Hay una teoría que el doctor Horacio Anselmi lleva décadas repitiendo y que la industria del fitness prefiere ignorar: correr no es entrenar. Con más de cuarenta años de experiencia trabajando con medallistas olímpicos, jugadores de fútbol y atletas de élite de múltiples disciplinas, Anselmi tiene credenciales suficientes para cuestionar lo que millones de personas hacen cada día pensando que cuidan su salud.
Su mensaje no está dirigido a los deportistas de alto rendimiento sino al ciudadano de a pie que un día decide ponerse las zapatillas y salir convencido de que con eso alcanza. Para Anselmi no alcanza. Y la diferencia entre lo que la gente hace y lo que debería hacer es la distancia exacta que separa el esfuerzo de los resultados.
Por qué correr sin método no sirve para bajar de peso ni para mejorar

La primera provocación de Anselmi apunta directo al mito más extendido del ejercicio popular: quien quiere bajar de peso y sale a correr está eligiendo el camino equivocado. No porque correr sea malo sino porque correr sin estructura no produce los estímulos necesarios para transformar el cuerpo. Para eso existen los circuitos intermitentes de zona media, herramientas diseñadas específicamente para ese objetivo.
El problema de fondo es conceptual. Anselmi distingue con claridad entre actividad física y entrenamiento. Moverse está bien. Ejercitarse también. Pero entrenar significa organizar la actividad física para obtener resultados sostenidos y medibles a lo largo de años. Si alguien lleva una década corriendo cincuenta kilómetros semanales y su rendimiento no ha cambiado, no está entrenando: está repitiendo un hábito sin propósito.
Correr exige muy poco al cerebro y eso no es un elogio. Mientras se trota se puede pensar en el gato encerrado en el baño o en las llaves olvidadas en el coche. Esa facilidad cognitiva es exactamente la señal de que el sistema nervioso no está siendo desafiado.
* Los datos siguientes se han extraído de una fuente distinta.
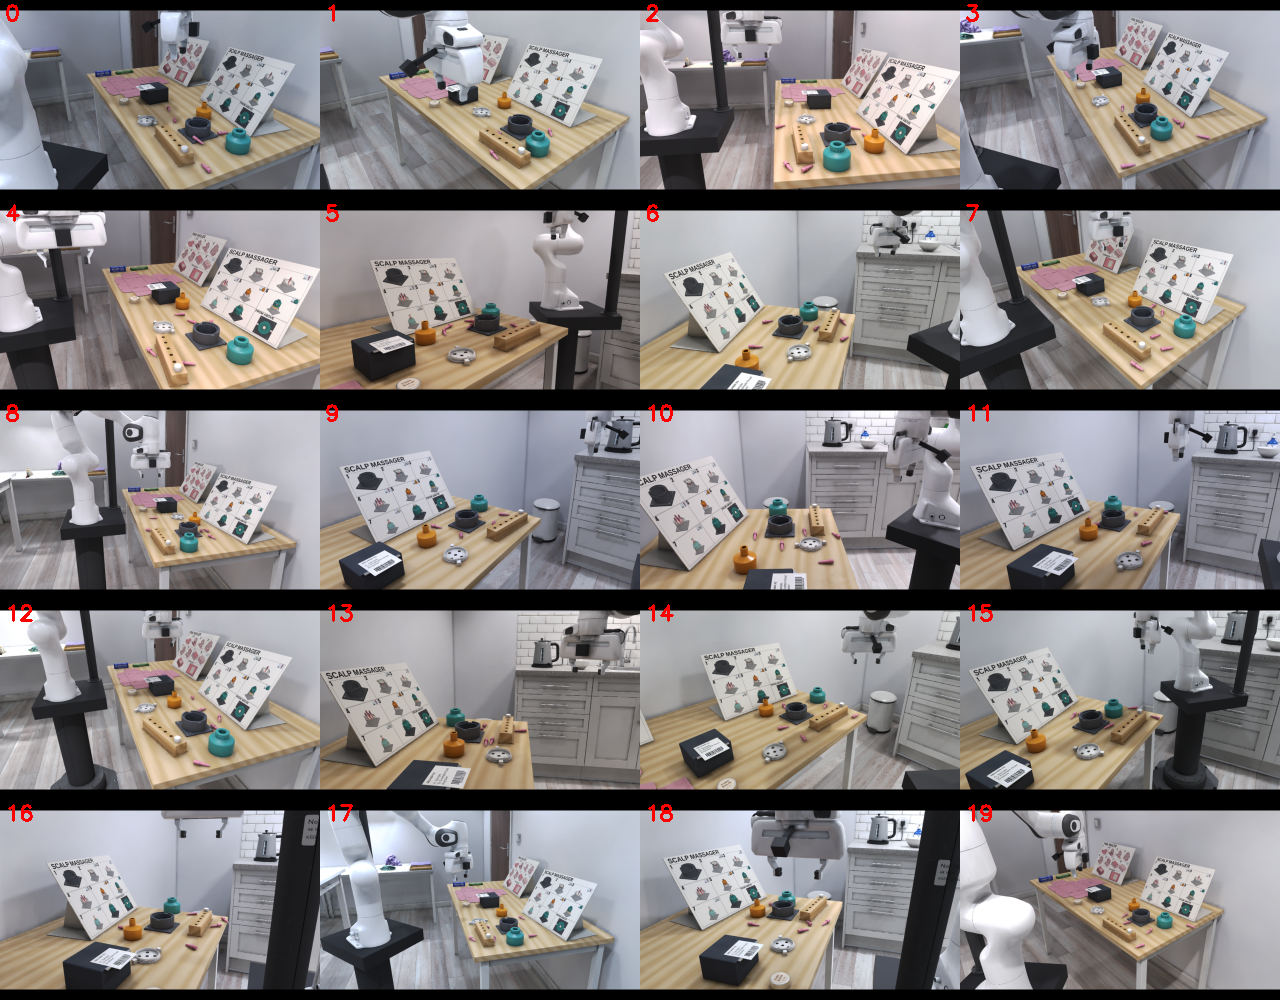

El entrenamiento real obliga al cerebro a concentrarse, a coordinar movimientos complejos y a crear nuevas conexiones. Trotar no hace nada de eso.
Para quien disfruta correr y quiere mejorar sus tiempos el consejo de Anselmi es otro: que el entrenador dedique siete minutos antes de cada sesión a trabajar la zona media. Esos minutos no son un capricho sino una inversión directa en todo aquello que puede romperse por el camino.
Además propone algo tan sencillo como filmar la zancada desde el lateral para comparar el paso derecho con el izquierdo y el tiempo de contacto de cada pie con el suelo. Si hay diferencia y casi siempre la hay, el corredor está girando en círculos sin saberlo.
La fuerza como base de todo: lo que nadie te enseñó en el colegio
El verdadero eje del pensamiento de Anselmi es la fuerza. No la potencia ni la resistencia cardiovascular sino la fuerza entendida como la cualidad que sostiene todo lo demás. Si la fuerza es el dinero, sin ella no se puede comprar nada. Con ella se puede construir velocidad, coordinación, resistencia y calidad de vida hasta los noventa años.
Antes de correr antes de levantar pesas y antes de cualquier otro objetivo físico existe un paso que la mayoría omite: nivelar el cuerpo. Eso significa equilibrar la pelvis, estabilizar la columna y asegurarse de que la pierna derecha pueda hacer exactamente lo mismo que la izquierda.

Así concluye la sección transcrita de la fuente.